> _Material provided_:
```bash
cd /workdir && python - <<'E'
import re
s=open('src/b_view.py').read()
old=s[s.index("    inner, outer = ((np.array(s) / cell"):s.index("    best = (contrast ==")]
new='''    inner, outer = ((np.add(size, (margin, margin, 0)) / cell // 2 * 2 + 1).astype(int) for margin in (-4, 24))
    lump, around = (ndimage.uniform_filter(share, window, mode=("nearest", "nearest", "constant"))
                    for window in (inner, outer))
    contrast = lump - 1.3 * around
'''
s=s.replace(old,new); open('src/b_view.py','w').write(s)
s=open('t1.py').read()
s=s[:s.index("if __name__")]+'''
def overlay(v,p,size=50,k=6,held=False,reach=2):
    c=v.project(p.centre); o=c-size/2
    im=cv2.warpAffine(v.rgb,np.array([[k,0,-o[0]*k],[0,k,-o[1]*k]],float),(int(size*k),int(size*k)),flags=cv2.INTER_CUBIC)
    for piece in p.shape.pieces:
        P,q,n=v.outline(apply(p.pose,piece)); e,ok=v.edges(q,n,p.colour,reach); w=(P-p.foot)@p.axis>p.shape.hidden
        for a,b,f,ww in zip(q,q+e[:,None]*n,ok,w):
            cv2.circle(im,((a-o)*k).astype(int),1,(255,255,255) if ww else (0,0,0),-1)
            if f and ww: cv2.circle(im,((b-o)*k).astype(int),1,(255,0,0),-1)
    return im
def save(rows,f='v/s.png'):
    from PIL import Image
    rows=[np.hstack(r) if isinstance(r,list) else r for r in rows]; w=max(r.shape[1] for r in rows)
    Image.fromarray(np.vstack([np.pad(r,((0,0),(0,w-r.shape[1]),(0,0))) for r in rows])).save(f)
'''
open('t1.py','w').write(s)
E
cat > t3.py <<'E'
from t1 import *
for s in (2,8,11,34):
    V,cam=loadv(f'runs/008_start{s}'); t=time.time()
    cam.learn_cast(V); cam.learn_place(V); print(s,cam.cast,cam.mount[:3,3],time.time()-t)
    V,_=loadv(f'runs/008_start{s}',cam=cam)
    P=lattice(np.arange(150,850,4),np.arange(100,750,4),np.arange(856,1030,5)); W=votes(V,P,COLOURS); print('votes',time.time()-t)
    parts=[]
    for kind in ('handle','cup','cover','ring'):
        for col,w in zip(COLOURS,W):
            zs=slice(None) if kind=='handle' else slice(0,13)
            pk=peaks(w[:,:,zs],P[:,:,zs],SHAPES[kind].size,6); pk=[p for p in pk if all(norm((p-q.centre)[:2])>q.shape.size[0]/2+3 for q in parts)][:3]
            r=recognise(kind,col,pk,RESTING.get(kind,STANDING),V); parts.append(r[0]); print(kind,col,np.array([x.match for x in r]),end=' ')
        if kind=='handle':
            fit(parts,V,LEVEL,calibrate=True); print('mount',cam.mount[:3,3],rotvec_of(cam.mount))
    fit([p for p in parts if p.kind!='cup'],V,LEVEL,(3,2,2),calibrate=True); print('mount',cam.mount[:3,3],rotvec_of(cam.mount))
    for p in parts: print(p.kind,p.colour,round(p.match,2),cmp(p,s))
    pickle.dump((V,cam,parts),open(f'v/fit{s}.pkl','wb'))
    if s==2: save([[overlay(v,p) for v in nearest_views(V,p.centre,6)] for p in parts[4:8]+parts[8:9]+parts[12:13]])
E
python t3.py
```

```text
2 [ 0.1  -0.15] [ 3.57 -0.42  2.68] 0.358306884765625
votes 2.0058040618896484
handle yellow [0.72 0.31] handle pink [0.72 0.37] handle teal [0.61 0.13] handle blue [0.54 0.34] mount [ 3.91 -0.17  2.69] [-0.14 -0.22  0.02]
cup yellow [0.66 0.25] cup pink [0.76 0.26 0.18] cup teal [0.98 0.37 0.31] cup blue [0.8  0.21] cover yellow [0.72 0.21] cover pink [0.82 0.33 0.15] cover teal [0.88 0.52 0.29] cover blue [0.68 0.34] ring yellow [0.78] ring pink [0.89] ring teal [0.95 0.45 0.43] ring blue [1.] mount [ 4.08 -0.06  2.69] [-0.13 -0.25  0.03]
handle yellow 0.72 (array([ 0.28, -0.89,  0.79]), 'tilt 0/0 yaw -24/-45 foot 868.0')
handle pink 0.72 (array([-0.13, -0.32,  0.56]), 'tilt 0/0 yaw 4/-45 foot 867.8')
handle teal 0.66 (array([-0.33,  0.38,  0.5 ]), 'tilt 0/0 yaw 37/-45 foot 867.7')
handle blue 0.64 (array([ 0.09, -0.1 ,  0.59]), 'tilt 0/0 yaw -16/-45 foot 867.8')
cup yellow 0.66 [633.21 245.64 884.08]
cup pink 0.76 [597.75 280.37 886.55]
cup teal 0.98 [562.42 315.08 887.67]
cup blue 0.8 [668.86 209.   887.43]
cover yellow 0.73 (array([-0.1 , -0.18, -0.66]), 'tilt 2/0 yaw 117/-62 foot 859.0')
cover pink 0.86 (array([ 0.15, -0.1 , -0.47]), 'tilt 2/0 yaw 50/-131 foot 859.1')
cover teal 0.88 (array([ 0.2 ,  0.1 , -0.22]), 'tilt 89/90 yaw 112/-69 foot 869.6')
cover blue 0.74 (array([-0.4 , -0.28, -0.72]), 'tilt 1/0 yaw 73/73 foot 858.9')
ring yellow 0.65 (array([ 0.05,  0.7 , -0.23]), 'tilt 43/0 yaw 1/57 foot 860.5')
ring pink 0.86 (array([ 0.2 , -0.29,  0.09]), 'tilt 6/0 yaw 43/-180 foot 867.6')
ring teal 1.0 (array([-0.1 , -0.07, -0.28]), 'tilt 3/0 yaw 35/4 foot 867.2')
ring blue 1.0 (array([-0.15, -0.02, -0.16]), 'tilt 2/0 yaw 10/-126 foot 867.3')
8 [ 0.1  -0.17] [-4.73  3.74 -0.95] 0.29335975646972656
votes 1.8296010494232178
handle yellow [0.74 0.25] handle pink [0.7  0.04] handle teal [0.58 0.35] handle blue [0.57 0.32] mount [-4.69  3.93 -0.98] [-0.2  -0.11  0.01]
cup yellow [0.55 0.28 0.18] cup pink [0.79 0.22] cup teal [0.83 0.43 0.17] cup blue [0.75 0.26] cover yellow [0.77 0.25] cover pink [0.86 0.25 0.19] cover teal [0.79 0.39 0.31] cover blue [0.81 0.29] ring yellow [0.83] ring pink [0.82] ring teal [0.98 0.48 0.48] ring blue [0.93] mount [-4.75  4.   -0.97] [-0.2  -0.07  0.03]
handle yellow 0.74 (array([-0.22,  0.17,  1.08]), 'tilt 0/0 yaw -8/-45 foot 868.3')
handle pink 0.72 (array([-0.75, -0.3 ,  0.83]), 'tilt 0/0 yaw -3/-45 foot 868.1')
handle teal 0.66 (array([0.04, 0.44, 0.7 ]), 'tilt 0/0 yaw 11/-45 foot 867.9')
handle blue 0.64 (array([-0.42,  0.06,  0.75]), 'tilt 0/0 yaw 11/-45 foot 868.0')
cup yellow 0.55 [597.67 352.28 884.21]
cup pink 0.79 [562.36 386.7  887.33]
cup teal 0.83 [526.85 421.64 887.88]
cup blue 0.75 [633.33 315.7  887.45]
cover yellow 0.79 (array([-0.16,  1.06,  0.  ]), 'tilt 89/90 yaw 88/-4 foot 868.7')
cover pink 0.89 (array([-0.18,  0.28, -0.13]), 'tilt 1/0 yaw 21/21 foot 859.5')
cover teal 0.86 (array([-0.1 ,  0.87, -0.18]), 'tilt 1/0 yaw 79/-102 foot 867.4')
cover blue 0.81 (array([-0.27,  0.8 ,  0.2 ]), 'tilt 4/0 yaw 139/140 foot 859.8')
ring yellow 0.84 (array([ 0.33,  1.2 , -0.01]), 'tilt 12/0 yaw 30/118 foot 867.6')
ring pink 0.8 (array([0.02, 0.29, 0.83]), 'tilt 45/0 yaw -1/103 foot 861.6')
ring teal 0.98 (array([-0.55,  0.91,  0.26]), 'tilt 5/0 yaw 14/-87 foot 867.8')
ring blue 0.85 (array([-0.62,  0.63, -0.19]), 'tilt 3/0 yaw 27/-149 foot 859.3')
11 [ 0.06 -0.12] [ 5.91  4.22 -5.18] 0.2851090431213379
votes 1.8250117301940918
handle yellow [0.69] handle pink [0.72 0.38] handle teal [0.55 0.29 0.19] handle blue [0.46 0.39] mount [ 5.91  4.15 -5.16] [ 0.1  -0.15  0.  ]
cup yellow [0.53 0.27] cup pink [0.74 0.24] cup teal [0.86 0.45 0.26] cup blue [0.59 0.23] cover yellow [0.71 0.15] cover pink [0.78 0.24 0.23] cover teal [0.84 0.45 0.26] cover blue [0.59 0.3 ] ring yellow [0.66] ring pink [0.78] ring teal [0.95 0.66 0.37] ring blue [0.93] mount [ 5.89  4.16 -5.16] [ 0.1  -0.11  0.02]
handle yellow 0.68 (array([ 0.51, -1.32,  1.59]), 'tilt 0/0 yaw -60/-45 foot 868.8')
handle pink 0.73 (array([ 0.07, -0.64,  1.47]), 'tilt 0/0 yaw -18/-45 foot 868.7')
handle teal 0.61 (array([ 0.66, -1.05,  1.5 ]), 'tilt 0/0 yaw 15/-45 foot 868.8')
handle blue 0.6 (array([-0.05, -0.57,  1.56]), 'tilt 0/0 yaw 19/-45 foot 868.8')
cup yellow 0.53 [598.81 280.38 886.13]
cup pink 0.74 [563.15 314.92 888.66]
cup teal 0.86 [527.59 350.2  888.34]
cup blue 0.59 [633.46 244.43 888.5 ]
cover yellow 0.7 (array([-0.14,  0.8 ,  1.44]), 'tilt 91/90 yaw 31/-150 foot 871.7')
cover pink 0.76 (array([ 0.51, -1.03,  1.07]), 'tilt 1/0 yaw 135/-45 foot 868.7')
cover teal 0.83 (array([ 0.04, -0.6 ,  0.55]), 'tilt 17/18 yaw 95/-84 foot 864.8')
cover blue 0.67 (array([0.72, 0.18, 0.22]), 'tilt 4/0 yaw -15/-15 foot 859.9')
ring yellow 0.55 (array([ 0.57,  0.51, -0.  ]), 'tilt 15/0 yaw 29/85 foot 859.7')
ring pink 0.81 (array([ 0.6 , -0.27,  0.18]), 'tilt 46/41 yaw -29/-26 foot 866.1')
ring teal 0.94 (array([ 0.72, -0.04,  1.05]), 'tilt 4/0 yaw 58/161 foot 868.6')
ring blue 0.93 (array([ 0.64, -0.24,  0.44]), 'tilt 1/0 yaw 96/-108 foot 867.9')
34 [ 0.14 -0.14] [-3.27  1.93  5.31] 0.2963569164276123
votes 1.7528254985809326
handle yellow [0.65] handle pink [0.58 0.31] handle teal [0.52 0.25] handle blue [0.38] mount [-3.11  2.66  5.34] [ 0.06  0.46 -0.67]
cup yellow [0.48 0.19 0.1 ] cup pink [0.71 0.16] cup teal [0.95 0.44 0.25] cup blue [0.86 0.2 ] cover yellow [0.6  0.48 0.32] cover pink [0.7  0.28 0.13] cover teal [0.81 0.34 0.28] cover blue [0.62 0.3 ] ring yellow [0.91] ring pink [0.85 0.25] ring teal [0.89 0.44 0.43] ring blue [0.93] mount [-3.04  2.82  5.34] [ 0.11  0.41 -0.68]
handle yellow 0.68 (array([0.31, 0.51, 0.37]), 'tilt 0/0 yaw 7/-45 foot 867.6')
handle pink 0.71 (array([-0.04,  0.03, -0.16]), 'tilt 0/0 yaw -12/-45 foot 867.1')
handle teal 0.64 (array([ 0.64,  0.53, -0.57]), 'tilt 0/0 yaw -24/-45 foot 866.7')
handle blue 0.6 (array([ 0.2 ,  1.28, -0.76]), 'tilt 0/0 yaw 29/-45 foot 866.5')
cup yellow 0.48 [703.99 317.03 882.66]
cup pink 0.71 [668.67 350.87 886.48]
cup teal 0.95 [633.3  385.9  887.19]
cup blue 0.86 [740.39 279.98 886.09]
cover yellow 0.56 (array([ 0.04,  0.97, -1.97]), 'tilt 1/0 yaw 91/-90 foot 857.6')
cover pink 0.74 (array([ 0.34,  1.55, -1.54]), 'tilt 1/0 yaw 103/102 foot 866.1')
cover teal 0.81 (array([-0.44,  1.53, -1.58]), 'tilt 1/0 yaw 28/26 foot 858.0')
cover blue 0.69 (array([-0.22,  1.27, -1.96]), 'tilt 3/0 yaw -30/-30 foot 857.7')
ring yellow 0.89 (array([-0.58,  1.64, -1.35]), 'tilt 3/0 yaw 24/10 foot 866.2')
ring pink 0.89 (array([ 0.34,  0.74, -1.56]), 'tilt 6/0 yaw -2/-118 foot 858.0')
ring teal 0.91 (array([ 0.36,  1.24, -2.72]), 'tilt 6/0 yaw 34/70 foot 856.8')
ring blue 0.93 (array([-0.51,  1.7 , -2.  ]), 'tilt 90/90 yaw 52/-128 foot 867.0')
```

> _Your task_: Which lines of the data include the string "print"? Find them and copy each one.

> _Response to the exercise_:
    cam.learn_cast(V); cam.learn_place(V); print(s,cam.cast,cam.mount[:3,3],time.time()-t)
    P=lattice(np.arange(150,850,4),np.arange(100,750,4),np.arange(856,1030,5)); W=votes(V,P,COLOURS); print('votes',time.time()-t)
            r=recognise(kind,col,pk,RESTING.get(kind,STANDING),V); parts.append(r[0]); print(kind,col,np.array([x.match for x in r]),end=' ')
            fit(parts,V,LEVEL,calibrate=True); print('mount',cam.mount[:3,3],rotvec_of(cam.mount))
    fit([p for p in parts if p.kind!='cup'],V,LEVEL,(3,2,2),calibrate=True); print('mount',cam.mount[:3,3],rotvec_of(cam.mount))
    for p in parts: print(p.kind,p.colour,round(p.match,2),cmp(p,s))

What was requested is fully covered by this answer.